The University of Ghana which has always remained Ghana’s best bet was missing on the law league table.
According to the Times Higher Education, amongst other benchmarks, a university must publish 100 papers over the past five years to be considered for the law ranking.
The weightings for the law table are teaching, research, international outlook, citations and industry income.
A publication threshold and an academic staff threshold is equally a measured criteria.
There were just six universities that made it to the list of best schools to study law in Africa and these institutions are all based in South Africa.
University of Pretoria topped the Africa ranking with a score of 41.8 out of 100 but 90th position in the world.

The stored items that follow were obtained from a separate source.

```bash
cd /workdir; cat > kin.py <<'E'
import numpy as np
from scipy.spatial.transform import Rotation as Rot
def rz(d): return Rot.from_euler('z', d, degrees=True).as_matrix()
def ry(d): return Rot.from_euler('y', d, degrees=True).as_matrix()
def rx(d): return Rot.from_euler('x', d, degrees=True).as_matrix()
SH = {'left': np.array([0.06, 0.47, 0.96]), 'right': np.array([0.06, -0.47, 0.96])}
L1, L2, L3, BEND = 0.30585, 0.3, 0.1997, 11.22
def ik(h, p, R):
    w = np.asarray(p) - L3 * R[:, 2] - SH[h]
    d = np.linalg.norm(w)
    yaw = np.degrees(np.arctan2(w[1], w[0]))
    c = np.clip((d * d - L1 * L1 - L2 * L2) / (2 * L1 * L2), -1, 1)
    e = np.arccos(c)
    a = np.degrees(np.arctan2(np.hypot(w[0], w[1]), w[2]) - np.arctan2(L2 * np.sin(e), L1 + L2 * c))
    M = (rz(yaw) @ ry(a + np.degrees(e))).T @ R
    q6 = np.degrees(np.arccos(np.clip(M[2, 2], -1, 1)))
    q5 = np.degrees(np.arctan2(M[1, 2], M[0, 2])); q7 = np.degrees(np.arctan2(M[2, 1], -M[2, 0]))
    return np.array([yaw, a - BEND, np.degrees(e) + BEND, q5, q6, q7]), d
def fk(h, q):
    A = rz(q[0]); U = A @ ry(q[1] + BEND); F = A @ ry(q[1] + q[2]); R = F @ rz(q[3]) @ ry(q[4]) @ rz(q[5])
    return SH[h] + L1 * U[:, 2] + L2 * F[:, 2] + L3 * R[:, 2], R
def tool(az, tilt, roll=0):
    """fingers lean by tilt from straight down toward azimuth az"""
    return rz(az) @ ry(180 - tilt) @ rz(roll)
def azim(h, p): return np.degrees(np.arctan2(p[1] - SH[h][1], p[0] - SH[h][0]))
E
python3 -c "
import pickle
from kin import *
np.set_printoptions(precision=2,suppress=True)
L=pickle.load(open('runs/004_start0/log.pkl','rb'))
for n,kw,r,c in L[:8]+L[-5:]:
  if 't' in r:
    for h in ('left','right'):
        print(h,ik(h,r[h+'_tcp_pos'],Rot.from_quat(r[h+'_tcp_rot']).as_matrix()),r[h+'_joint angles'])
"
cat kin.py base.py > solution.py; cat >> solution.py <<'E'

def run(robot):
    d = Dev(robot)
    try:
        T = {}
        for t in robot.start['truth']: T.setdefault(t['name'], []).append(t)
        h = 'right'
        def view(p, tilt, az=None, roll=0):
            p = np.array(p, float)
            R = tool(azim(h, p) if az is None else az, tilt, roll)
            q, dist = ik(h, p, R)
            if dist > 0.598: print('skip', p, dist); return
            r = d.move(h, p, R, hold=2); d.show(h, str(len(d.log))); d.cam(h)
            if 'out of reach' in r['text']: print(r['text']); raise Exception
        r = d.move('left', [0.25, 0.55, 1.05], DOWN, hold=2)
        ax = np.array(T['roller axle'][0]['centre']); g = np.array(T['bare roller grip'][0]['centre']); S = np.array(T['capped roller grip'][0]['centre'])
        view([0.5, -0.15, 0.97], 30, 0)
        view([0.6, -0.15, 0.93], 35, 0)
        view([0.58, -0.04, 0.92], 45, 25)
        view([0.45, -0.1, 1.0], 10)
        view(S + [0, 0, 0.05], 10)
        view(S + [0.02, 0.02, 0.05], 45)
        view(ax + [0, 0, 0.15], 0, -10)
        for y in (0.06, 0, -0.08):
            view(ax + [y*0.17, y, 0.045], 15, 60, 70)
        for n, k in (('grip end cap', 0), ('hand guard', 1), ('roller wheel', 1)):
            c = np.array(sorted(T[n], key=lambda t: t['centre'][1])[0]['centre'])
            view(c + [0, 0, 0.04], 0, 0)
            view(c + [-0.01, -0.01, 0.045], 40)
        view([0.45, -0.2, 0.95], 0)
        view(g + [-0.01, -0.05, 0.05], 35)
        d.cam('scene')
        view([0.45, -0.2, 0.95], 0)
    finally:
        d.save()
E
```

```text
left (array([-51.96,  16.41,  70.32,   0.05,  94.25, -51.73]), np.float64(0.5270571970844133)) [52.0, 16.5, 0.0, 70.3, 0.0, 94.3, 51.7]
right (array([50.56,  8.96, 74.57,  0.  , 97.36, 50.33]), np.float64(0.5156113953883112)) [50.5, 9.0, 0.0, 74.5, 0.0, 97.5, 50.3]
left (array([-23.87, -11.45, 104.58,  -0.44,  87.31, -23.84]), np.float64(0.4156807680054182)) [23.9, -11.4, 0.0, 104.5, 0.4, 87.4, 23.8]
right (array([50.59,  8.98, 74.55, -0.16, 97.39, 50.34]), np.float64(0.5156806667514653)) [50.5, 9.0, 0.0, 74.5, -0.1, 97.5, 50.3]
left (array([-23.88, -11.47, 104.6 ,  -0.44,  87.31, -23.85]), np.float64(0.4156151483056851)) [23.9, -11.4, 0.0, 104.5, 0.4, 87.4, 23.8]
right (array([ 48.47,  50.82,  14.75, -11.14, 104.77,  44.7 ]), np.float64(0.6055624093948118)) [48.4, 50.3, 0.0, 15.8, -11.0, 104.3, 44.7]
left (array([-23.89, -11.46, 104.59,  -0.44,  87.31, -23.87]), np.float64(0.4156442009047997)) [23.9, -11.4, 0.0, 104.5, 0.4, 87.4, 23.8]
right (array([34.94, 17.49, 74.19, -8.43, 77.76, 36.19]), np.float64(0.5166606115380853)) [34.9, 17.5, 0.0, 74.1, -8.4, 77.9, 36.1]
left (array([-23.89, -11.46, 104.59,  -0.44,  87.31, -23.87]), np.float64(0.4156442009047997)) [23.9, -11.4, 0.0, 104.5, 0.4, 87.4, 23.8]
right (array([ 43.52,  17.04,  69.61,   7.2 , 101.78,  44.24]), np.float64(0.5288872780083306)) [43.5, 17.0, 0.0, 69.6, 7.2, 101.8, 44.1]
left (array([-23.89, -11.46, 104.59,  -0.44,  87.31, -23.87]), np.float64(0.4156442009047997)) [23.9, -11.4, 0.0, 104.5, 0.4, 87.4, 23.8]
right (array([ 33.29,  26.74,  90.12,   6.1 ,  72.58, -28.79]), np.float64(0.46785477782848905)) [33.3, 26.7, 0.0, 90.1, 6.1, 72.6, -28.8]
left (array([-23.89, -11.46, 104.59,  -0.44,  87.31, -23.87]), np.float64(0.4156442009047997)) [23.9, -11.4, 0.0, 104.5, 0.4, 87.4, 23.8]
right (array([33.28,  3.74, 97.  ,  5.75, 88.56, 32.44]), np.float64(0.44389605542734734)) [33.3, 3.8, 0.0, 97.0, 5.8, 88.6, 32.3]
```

The 2020 Times Higher Education World University Rankings table for law uses the same trusted and rigorous performance indicators as the overall World University Rankings, but the weightings have been recalibrated to suit the individual field.
This year’s global table includes 190 universities, up from 187 last year.
Once again, Stanford University tops the table, while the University of Cambridge rises one place to second. Yale University, the University of Oxford and the University of Chicago each climb one place to round out the top five. Harvard University drops out of the top 10, falling six places to 13th.
California’s top universities make significant progress this year, with the University of California, Berkeley joining the top 10 in joint sixth place and the University of California, Los Angeles rising seven places to 11th.
The National University of Singapore is Asia’s top representative at 15th place (up from 21st), while the University of Hong Kong is 17th (up from 22nd). Overall, six Asian institutions feature in the global top 50.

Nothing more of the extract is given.